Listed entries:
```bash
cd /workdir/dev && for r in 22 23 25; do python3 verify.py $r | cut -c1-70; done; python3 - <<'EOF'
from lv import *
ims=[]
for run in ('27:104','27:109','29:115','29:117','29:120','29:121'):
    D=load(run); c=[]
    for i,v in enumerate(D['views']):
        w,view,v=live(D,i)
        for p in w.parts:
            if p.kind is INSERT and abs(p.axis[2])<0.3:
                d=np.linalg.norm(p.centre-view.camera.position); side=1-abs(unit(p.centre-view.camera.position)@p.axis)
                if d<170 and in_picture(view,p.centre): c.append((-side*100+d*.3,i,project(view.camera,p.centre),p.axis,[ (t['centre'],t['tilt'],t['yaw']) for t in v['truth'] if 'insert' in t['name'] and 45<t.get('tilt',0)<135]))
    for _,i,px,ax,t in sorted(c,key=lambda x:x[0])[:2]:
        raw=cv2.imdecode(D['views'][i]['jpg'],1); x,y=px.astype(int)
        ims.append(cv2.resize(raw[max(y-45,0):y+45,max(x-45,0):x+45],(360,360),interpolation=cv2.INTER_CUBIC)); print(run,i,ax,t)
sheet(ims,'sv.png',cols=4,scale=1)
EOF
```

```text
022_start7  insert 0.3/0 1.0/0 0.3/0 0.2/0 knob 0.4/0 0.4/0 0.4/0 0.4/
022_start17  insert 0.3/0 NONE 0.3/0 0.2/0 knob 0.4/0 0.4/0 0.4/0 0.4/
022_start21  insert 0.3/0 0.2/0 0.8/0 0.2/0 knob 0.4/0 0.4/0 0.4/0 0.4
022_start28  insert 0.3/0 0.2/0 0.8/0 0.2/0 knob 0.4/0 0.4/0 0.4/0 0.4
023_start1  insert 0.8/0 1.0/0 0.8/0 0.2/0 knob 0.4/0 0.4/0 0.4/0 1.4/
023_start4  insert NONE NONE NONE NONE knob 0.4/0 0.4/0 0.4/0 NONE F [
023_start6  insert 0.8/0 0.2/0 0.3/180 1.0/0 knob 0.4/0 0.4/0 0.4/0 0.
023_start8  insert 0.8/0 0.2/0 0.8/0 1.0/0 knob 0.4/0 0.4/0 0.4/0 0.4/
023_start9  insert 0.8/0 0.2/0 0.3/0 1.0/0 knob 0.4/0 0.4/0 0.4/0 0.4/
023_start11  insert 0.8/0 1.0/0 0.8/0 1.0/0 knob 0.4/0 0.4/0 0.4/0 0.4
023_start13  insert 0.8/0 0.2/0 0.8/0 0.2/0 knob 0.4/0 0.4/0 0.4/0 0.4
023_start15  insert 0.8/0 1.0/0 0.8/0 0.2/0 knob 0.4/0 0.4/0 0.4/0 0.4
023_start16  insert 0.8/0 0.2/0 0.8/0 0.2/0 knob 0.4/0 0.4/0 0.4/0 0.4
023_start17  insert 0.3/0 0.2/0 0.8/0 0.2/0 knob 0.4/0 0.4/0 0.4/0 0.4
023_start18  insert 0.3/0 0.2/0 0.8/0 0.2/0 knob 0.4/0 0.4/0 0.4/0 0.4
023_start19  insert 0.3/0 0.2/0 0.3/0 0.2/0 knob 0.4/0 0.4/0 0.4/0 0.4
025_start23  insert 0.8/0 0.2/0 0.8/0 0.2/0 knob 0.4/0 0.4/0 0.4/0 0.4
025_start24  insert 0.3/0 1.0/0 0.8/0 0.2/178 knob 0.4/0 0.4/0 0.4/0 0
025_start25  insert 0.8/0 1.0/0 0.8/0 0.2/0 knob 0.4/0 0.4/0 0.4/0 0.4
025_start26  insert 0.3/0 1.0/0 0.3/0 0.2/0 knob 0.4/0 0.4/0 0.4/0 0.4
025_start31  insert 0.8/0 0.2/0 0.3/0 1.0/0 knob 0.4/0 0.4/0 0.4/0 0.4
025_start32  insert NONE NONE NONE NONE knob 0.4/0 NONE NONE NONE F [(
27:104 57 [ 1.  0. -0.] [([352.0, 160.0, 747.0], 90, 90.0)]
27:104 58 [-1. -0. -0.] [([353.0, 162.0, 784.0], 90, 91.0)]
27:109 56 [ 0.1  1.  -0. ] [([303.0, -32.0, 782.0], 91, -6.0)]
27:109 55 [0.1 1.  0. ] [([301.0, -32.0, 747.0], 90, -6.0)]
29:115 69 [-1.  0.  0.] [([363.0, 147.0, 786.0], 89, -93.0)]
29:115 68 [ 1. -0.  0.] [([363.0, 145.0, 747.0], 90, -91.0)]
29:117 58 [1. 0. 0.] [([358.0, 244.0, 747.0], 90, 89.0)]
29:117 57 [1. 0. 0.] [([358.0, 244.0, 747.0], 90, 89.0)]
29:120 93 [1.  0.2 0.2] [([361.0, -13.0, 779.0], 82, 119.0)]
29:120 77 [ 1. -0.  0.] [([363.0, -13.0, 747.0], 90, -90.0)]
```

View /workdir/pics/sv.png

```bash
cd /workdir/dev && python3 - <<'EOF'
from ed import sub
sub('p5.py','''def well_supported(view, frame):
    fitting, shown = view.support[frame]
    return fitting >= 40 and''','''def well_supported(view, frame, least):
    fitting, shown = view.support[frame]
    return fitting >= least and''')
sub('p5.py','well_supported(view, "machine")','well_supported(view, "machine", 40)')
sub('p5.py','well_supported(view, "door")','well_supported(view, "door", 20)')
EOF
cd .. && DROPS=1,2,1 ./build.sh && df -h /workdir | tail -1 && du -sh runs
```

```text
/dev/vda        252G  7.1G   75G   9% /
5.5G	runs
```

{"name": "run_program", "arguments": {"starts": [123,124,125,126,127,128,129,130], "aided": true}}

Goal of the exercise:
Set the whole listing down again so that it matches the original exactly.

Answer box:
```bash
cd /workdir/dev && for r in 22 23 25; do python3 verify.py $r | cut -c1-70; done; python3 - <<'EOF'
from lv import *
ims=[]
for run in ('27:104','27:109','29:115','29:117','29:120','29:121'):
    D=load(run); c=[]
    for i,v in enumerate(D['views']):
        w,view,v=live(D,i)
        for p in w.parts:
            if p.kind is INSERT and abs(p.axis[2])<0.3:
                d=np.linalg.norm(p.centre-view.camera.position); side=1-abs(unit(p.centre-view.camera.position)@p.axis)
                if d<170 and in_picture(view,p.centre): c.append((-side*100+d*.3,i,project(view.camera,p.centre),p.axis,[ (t['centre'],t['tilt'],t['yaw']) for t in v['truth'] if 'insert' in t['name'] and 45<t.get('tilt',0)<135]))
    for _,i,px,ax,t in sorted(c,key=lambda x:x[0])[:2]:
        raw=cv2.imdecode(D['views'][i]['jpg'],1); x,y=px.astype(int)
        ims.append(cv2.resize(raw[max(y-45,0):y+45,max(x-45,0):x+45],(360,360),interpolation=cv2.INTER_CUBIC)); print(run,i,ax,t)
sheet(ims,'sv.png',cols=4,scale=1)
EOF
```

```text
022_start7  insert 0.3/0 1.0/0 0.3/0 0.2/0 knob 0.4/0 0.4/0 0.4/0 0.4/
022_start17  insert 0.3/0 NONE 0.3/0 0.2/0 knob 0.4/0 0.4/0 0.4/0 0.4/
022_start21  insert 0.3/0 0.2/0 0.8/0 0.2/0 knob 0.4/0 0.4/0 0.4/0 0.4
022_start28  insert 0.3/0 0.2/0 0.8/0 0.2/0 knob 0.4/0 0.4/0 0.4/0 0.4
023_start1  insert 0.8/0 1.0/0 0.8/0 0.2/0 knob 0.4/0 0.4/0 0.4/0 1.4/
023_start4  insert NONE NONE NONE NONE knob 0.4/0 0.4/0 0.4/0 NONE F [
023_start6  insert 0.8/0 0.2/0 0.3/180 1.0/0 knob 0.4/0 0.4/0 0.4/0 0.
023_start8  insert 0.8/0 0.2/0 0.8/0 1.0/0 knob 0.4/0 0.4/0 0.4/0 0.4/
023_start9  insert 0.8/0 0.2/0 0.3/0 1.0/0 knob 0.4/0 0.4/0 0.4/0 0.4/
023_start11  insert 0.8/0 1.0/0 0.8/0 1.0/0 knob 0.4/0 0.4/0 0.4/0 0.4
023_start13  insert 0.8/0 0.2/0 0.8/0 0.2/0 knob 0.4/0 0.4/0 0.4/0 0.4
023_start15  insert 0.8/0 1.0/0 0.8/0 0.2/0 knob 0.4/0 0.4/0 0.4/0 0.4
023_start16  insert 0.8/0 0.2/0 0.8/0 0.2/0 knob 0.4/0 0.4/0 0.4/0 0.4
023_start17  insert 0.3/0 0.2/0 0.8/0 0.2/0 knob 0.4/0 0.4/0 0.4/0 0.4
023_start18  insert 0.3/0 0.2/0 0.8/0 0.2/0 knob 0.4/0 0.4/0 0.4/0 0.4
023_start19  insert 0.3/0 0.2/0 0.3/0 0.2/0 knob 0.4/0 0.4/0 0.4/0 0.4
025_start23  insert 0.8/0 0.2/0 0.8/0 0.2/0 knob 0.4/0 0.4/0 0.4/0 0.4
025_start24  insert 0.3/0 1.0/0 0.8/0 0.2/178 knob 0.4/0 0.4/0 0.4/0 0
025_start25  insert 0.8/0 1.0/0 0.8/0 0.2/0 knob 0.4/0 0.4/0 0.4/0 0.4
025_start26  insert 0.3/0 1.0/0 0.3/0 0.2/0 knob 0.4/0 0.4/0 0.4/0 0.4
025_start31  insert 0.8/0 0.2/0 0.3/0 1.0/0 knob 0.4/0 0.4/0 0.4/0 0.4
025_start32  insert NONE NONE NONE NONE knob 0.4/0 NONE NONE NONE F [(
27:104 57 [ 1.  0. -0.] [([352.0, 160.0, 747.0], 90, 90.0)]
27:104 58 [-1. -0. -0.] [([353.0, 162.0, 784.0], 90, 91.0)]
27:109 56 [ 0.1  1.  -0. ] [([303.0, -32.0, 782.0], 91, -6.0)]
27:109 55 [0.1 1.  0. ] [([301.0, -32.0, 747.0], 90, -6.0)]
29:115 69 [-1.  0.  0.] [([363.0, 147.0, 786.0], 89, -93.0)]
29:115 68 [ 1. -0.  0.] [([363.0, 145.0, 747.0], 90, -91.0)]
29:117 58 [1. 0. 0.] [([358.0, 244.0, 747.0], 90, 89.0)]
29:117 57 [1. 0. 0.] [([358.0, 244.0, 747.0], 90, 89.0)]
29:120 93 [1.  0.2 0.2] [([361.0, -13.0, 779.0], 82, 119.0)]
29:120 77 [ 1. -0.  0.] [([363.0, -13.0, 747.0], 90, -90.0)]
```

View /workdir/pics/sv.png

```bash
cd /workdir/dev && python3 - <<'EOF'
from ed import sub
sub('p5.py','''def well_supported(view, frame):
    fitting, shown = view.support[frame]
    return fitting >= 40 and''','''def well_supported(view, frame, least):
    fitting, shown = view.support[frame]
    return fitting >= least and''')
sub('p5.py','well_supported(view, "machine")','well_supported(view, "machine", 40)')
sub('p5.py','well_supported(view, "door")','well_supported(view, "door", 20)')
EOF
cd .. && DROPS=1,2,1 ./build.sh && df -h /workdir | tail -1 && du -sh runs
```

```text
/dev/vda        252G  7.1G   75G   9% /
5.5G	runs
```

{"name": "run_program", "arguments": {"starts": [123,124,125,126,127,128,129,130], "aided": true}}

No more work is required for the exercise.